When I think about my life and Epilogue, I take comfort that someday all of those secrets will be brought to light. I often talk to my children about how wonderful Heaven will be. Usually it is after that have asked me a particularly difficult question, and I quickly refer them to Jesus. “Ask Him in Heaven! He will tell you!” Oh how busy they will keep Him! All joking aside, I do believe that we will be able to learn about things that we never could comprehend during our time here on Earth.

One time during my life that I really want to have a heart to heart with Jesus about is in 2013. It was when my husband, Eric, and I were going through fertility treatments. We had been extremely prayerful about each decision we made along the way, so we were confident we were in God’s will for our family. We had been cautiously optimistic that we were going to get pregnant. Why not? It was the direction that God was leading us, right? Even so, it was a long, hard, tear filled year for me.

After the second round of failed IVF and a surgery that left me without my fallopian tubes, the nail was in the proverbial coffin. The babies that I had loved and rocked in my dreams would never be. Why had God led us down this road only to be heartbroken?

I remember crying to my mom one day asking her to pray for me because I having such a hard time dealing with the anger and sadness I was feeling. Why didn’t God answer our prayers? She gently spoke to me. “Stephanie, you cannot see the whole story as God can. Perhaps He is saving you from even more pain down the road.”

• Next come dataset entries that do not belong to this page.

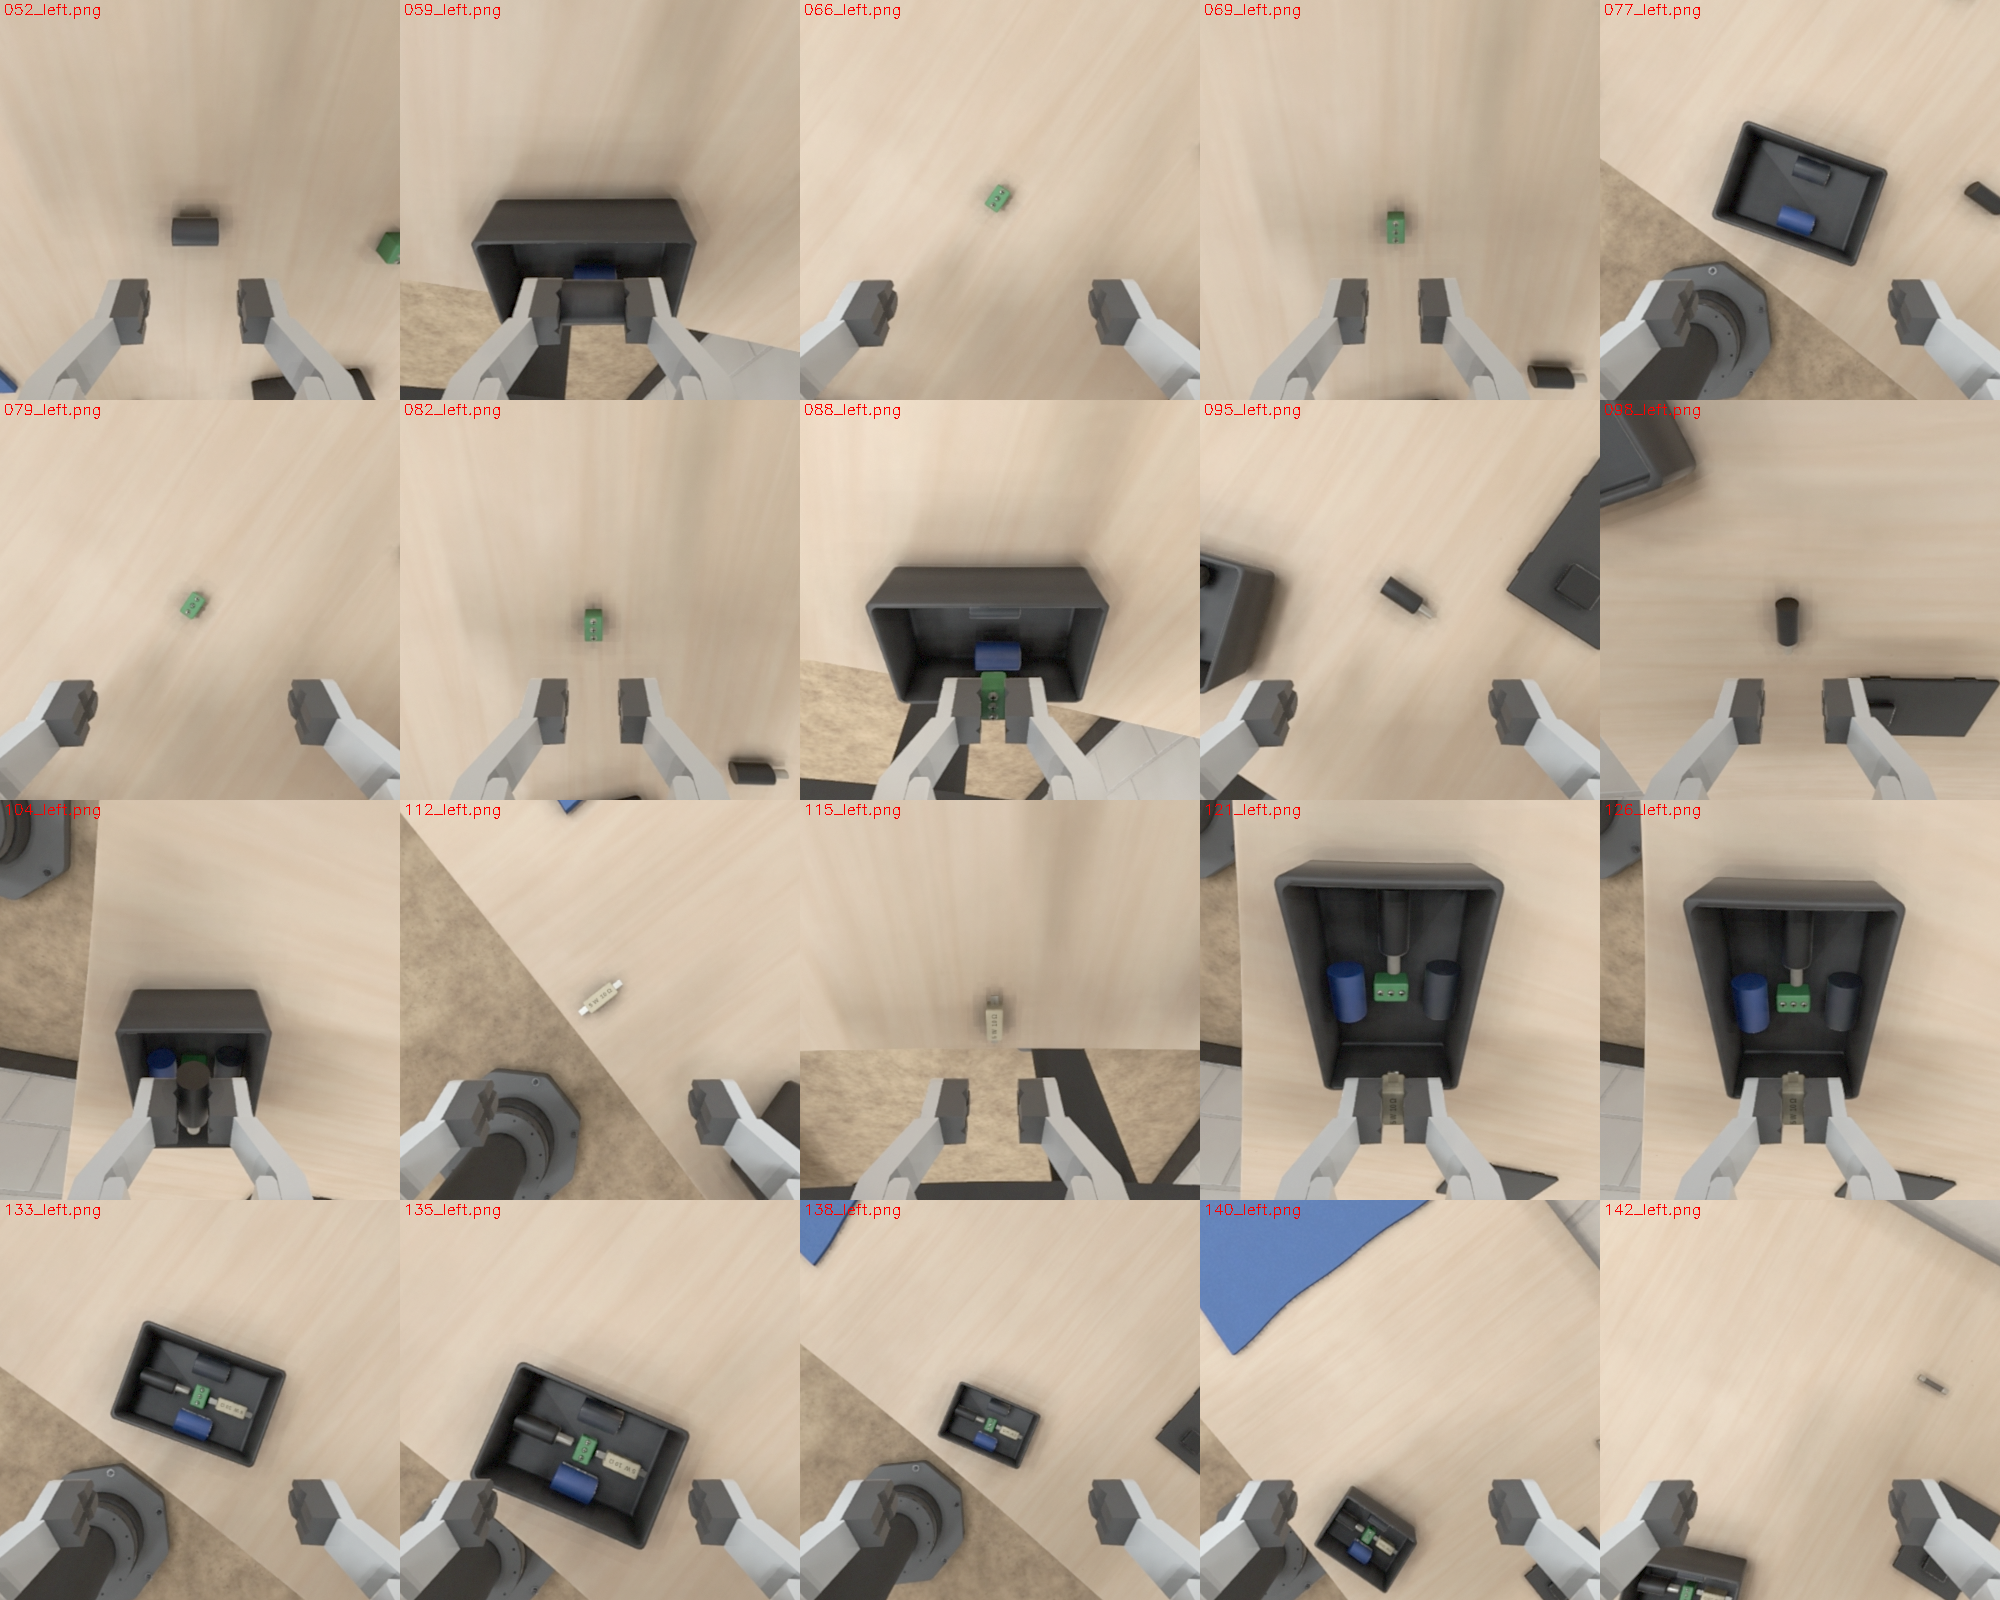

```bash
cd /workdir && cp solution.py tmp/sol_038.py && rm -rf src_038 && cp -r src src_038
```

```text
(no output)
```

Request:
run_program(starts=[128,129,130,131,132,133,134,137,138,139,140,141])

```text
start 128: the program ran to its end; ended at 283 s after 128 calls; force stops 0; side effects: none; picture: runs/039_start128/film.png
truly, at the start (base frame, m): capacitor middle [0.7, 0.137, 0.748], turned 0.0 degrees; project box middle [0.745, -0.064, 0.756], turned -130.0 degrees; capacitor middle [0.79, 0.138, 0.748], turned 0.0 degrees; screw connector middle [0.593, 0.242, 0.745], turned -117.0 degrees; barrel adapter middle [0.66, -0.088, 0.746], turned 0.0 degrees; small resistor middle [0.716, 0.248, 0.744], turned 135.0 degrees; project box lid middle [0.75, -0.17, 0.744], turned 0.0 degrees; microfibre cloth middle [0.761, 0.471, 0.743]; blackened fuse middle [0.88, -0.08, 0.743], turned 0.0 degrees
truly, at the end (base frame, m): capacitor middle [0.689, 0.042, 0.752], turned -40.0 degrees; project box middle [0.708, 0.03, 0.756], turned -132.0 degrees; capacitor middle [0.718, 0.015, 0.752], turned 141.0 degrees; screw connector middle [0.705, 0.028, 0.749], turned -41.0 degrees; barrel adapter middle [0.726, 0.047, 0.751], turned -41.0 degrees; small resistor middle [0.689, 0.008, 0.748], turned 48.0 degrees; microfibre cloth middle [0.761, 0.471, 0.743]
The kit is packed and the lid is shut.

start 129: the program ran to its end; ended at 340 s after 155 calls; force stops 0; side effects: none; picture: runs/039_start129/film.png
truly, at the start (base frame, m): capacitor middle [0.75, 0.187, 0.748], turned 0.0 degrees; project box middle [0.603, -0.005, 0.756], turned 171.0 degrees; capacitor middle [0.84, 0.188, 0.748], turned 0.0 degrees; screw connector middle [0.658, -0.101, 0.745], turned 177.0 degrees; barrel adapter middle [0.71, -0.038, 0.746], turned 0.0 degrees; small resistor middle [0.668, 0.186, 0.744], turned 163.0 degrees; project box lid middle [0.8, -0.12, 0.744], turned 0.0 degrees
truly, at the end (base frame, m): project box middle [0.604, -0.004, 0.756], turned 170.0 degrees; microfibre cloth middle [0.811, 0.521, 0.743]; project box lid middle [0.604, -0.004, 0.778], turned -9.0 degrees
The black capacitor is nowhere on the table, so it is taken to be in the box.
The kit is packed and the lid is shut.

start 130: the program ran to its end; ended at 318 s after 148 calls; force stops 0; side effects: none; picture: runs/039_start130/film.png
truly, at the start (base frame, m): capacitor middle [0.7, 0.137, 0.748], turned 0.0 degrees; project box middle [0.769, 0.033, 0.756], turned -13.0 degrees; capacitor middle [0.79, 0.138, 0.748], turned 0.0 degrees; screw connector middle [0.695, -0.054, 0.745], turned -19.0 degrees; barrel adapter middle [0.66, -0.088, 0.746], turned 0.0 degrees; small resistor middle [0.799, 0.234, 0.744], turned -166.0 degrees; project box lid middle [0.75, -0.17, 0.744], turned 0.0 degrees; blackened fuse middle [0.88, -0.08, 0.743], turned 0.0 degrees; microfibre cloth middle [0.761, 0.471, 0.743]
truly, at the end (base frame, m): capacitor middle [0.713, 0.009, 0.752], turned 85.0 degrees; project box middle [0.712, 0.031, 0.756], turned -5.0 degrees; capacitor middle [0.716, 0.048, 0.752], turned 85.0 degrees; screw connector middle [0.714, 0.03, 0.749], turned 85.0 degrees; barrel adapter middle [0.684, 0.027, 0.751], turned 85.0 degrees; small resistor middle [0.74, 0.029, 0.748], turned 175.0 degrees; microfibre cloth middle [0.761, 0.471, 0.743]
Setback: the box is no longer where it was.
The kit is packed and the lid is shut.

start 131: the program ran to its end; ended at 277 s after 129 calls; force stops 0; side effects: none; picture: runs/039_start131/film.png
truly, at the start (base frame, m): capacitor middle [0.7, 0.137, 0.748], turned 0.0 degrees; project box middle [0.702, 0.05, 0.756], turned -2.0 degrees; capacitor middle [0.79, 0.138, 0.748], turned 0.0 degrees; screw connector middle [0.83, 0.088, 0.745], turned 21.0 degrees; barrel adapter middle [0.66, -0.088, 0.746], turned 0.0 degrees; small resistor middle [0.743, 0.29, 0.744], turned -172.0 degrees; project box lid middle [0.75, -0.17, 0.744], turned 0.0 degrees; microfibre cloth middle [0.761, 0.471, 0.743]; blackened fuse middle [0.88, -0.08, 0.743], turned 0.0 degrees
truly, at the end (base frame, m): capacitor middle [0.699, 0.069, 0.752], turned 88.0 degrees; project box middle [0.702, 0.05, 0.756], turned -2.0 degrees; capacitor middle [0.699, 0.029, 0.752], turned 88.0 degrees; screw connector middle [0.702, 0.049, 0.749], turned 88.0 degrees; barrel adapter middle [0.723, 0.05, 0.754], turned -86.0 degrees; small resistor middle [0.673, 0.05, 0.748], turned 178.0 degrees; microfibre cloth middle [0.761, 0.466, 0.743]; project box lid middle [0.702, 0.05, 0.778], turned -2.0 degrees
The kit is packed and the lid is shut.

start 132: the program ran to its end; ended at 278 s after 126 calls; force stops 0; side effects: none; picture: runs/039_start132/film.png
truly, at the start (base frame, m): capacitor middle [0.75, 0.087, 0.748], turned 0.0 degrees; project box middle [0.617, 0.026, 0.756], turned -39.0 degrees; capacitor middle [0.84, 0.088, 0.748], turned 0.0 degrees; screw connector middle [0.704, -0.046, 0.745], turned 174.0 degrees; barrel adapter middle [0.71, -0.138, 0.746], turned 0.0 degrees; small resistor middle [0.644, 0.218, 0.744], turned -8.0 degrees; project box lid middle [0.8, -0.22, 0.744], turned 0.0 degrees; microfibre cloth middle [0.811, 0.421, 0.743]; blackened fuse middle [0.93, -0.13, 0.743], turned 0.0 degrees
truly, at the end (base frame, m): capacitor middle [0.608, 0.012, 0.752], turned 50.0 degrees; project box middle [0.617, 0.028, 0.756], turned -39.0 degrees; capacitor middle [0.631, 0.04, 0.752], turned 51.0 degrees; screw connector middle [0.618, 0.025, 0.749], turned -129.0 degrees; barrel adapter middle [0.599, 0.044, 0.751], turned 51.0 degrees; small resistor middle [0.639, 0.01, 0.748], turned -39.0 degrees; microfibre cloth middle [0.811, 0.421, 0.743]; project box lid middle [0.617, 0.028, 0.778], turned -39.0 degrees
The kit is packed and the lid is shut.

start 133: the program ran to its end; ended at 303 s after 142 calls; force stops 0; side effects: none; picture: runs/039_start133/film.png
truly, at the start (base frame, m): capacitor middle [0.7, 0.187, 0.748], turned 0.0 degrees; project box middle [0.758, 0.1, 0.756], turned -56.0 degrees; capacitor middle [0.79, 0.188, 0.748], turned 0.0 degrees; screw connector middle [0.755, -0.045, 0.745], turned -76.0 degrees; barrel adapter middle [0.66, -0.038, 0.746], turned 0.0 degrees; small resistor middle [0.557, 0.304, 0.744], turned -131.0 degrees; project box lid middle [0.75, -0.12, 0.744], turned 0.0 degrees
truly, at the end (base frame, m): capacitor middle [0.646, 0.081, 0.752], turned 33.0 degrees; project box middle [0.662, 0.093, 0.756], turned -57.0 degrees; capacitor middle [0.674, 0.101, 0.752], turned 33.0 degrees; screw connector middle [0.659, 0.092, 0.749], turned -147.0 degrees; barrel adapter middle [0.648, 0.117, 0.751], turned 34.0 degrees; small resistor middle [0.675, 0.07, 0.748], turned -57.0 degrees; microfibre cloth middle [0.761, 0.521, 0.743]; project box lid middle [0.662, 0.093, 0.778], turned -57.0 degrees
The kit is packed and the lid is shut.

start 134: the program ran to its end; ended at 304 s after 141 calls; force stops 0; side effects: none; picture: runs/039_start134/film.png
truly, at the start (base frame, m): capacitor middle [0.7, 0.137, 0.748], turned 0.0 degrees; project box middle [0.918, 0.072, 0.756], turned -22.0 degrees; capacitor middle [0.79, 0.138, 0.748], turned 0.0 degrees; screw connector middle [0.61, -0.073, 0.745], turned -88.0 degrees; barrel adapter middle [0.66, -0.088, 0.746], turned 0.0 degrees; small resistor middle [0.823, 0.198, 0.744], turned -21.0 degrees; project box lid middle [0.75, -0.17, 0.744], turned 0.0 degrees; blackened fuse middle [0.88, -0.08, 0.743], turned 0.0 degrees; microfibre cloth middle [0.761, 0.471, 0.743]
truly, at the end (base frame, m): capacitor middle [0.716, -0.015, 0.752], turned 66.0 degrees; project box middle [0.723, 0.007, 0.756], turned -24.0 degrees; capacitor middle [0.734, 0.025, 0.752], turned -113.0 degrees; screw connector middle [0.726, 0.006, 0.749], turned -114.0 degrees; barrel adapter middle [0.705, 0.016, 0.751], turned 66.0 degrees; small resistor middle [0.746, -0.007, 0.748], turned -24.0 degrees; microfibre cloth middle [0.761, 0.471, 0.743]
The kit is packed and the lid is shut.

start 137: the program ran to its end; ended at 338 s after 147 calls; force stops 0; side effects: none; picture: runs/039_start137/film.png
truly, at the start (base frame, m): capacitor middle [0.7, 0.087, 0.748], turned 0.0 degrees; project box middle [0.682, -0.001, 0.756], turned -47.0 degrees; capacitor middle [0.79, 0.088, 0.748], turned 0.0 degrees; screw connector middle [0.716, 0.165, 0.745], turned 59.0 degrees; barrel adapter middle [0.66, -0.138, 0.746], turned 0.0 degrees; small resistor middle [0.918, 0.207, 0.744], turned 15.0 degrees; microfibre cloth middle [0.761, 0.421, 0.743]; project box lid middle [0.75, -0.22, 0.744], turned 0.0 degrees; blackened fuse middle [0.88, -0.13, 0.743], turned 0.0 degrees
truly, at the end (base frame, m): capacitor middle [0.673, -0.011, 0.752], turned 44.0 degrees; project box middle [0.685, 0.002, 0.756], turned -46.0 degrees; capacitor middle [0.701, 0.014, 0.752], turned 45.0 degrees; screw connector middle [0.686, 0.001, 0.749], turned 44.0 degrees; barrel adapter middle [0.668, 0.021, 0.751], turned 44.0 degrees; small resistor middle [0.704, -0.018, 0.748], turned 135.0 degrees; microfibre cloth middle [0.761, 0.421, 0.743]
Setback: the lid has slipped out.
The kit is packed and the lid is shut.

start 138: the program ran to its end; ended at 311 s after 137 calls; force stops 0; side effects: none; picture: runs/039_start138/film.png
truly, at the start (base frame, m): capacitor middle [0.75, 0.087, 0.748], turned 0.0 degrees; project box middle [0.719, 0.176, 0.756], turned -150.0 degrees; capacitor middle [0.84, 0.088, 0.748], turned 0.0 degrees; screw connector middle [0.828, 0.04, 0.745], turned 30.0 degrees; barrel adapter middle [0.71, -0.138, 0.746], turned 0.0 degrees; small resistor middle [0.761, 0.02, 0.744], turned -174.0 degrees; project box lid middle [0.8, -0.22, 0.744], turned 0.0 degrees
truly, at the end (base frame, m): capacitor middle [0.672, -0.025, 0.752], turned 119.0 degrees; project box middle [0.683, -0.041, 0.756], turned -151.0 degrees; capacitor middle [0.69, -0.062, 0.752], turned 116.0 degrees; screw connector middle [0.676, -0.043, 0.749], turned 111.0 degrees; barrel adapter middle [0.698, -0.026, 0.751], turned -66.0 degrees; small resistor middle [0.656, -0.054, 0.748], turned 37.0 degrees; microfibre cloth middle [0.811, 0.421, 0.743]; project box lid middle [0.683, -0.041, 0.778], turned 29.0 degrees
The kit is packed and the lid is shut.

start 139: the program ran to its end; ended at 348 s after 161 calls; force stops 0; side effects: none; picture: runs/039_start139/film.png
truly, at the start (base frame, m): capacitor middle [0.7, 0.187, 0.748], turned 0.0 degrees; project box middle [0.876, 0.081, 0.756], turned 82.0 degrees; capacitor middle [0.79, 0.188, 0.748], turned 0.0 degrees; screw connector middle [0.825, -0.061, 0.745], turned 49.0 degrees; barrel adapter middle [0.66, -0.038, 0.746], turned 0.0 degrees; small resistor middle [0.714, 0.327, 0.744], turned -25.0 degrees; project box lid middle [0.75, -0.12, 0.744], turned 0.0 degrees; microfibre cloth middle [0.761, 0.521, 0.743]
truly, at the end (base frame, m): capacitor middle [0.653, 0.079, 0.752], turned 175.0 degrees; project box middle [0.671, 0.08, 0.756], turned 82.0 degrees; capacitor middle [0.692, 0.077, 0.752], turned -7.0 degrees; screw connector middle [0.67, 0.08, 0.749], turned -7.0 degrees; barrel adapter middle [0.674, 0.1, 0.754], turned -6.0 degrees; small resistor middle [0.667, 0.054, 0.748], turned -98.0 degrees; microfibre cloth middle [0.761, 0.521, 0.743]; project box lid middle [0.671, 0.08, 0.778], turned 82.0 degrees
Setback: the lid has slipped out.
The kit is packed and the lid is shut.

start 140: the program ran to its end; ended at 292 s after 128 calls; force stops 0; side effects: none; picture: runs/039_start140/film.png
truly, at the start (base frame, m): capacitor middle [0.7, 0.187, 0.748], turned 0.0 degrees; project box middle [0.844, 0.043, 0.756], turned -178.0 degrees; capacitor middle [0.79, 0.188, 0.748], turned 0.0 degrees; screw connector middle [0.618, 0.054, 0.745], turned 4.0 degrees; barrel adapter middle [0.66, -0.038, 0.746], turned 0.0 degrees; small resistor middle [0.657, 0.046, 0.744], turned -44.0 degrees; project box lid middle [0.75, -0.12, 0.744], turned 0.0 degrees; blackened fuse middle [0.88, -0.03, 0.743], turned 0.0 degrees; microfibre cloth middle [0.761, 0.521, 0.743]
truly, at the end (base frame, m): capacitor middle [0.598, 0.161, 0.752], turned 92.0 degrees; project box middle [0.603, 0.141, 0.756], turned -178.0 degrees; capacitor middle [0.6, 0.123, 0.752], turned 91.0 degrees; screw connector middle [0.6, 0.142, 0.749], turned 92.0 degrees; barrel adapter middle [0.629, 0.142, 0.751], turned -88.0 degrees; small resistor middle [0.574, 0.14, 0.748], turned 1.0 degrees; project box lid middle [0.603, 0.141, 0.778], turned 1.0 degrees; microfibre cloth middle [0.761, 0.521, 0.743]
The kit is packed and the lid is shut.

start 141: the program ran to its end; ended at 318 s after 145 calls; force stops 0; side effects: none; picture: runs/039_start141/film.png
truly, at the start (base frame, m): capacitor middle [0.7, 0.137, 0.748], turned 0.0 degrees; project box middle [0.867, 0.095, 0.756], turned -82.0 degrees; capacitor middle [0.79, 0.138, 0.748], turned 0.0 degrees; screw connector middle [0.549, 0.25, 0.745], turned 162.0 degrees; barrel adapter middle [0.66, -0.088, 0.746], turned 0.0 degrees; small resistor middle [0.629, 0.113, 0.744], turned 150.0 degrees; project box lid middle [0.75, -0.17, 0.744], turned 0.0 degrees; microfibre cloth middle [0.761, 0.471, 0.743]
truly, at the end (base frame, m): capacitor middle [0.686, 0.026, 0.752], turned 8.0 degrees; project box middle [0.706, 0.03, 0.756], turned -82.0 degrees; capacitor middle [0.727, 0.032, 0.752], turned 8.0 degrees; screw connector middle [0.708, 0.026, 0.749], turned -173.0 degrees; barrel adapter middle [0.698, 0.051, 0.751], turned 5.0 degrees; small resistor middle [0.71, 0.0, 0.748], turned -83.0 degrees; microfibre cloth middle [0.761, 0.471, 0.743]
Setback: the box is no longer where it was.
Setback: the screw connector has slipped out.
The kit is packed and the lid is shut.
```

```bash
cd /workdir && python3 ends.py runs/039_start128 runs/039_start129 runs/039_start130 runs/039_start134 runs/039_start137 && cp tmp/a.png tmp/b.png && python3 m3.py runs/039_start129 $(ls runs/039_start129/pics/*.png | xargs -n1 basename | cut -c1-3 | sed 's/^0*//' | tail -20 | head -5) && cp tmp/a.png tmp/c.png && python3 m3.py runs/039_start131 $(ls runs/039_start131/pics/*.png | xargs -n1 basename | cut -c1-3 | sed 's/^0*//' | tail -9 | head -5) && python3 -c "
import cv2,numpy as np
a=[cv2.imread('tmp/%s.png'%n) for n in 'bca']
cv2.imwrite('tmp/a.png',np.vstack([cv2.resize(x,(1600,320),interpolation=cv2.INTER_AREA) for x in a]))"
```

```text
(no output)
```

I had never thought about that. What if I had gotten pregnant but it had ended in a miscarriage? Did God save me from that pain? Or the book that I have written about my battle with Infertility…I never would have felt led to share my story if I had a different ending. How many people am I helping by sharing my story? The horrible surgery I had to remove my fallopian tubes. Could that impact my health down the road? There are some studies that it reduces the risk of Ovarian Cancer. Could that have saved me for the children I have been blessed with?

The bottom line is that I can’t know the answers to everything this side of Heaven. I have to trust that God has written the best story for my life. He is the Author of my story. And I look forward to my book club with Him when I finally get to read my Epilogue.